The Future of Accounting….


Is digital. Roll credits.


Alright, fine, we will go into more detail on what it means to be an accountant in the year of shiny things and beyond. Like virtually every industry, the ever-advancing digital age has transformed the way people look at the way jobs are done. Unsurprisingly, this has caused no stir in the accounting community, wondering how long they have until the robots take over the money. But today we will be going over some  major updates you can expect in the next several years regarding accounting.


Future of Accounting:


The most used aspect of technology is how easy it makes everything‚ÄĒresearch, communication, development, production, writing, and accounting. We have collectively, as a species, agreed that more accessible is better, and over the last several years, we have moved towards making our lives as stress-free as possible.


In accounting, this has taken the form of manual process automation. Things like data processing, bill processing, and workflows can all now be performed by a soulless machine. The thought process here is that humans are better at deep analytical thought, forecasts, and risk analysis, with the ability to think outside of patterns. Freeing up manual processes gives humans more time to do things the machines just can’t.


In 2021, we surveyed what accountants want to see in financial management solution software (or ERP), with the overwhelming majority answering automation. No surprise, either! The internet and globalization are integral to how businesses do business. Higher demand, higher costs. Automation fixes this in a couple of different ways. A machine will not become tired. A machine will work night and day without mistakes.


Secondly, it saves time by cutting back on how many accountants you need to keep up with the absurd about of manual work the job requires. This way, you can pay fewer people and keep the ones you have but put them to work using their great minds for tasks like risk analysis and forecasting. Machines can only do so much to predict the future. Imagination still wins out.


New Technology

New technologies are emerging daily, and impacting how companies are doing business across all all departments, especially accounting.

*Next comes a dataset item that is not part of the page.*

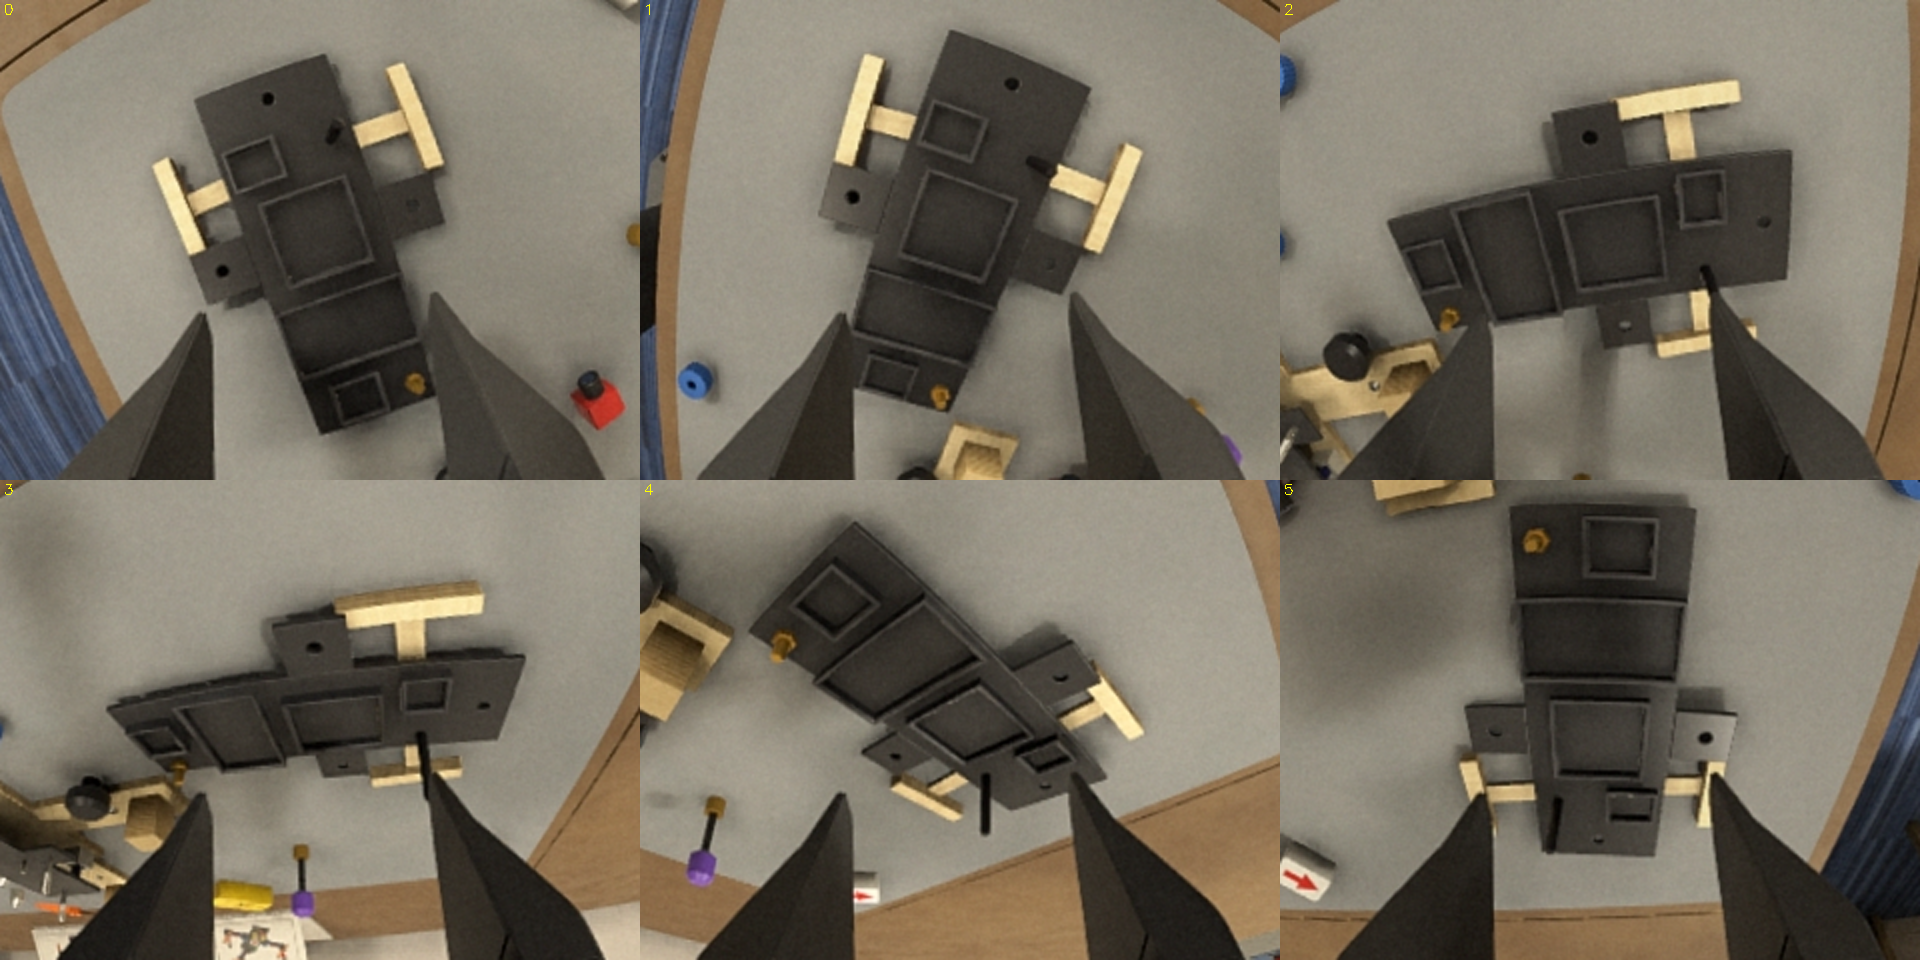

The cloud is an obvious choice; we use it exclusively here at Xledger. The Cloud has many advantages, but its true gift became apparent during the COVID-19 pandemic. Suddenly, people need to work but can not travel for work. Introducing the thing that will redefine how we look at work/life balance: hybrid remote via the cloud. The cloud means no more having to store data locally; you can access your work files while on a “business” trip in Florida. So you can crunch numbers on the beach while crunching crab legs.


Cryptocurrency is another major factor in the world of money. (Some people may not think this qualifies as a new “technology,” but I’m writing the blog, so too bad.) With bitcoin becoming everyone’s favorite way to buy a new Tesla, technology has had to adapt quite quickly. Businesses took notice, investing in the dominant forms of crypto, like bitcoin, Ethereum, and Dogecoin.



This has also led to the discovery of the Blockchain, wherein the records of transactions are constantly updated and verified through a multitude of users. Companies are looking at this to decided how to use it beyond crypto. The Blockchain’s inherent anti-corruption aspect is also excellent for our privacy-focused world.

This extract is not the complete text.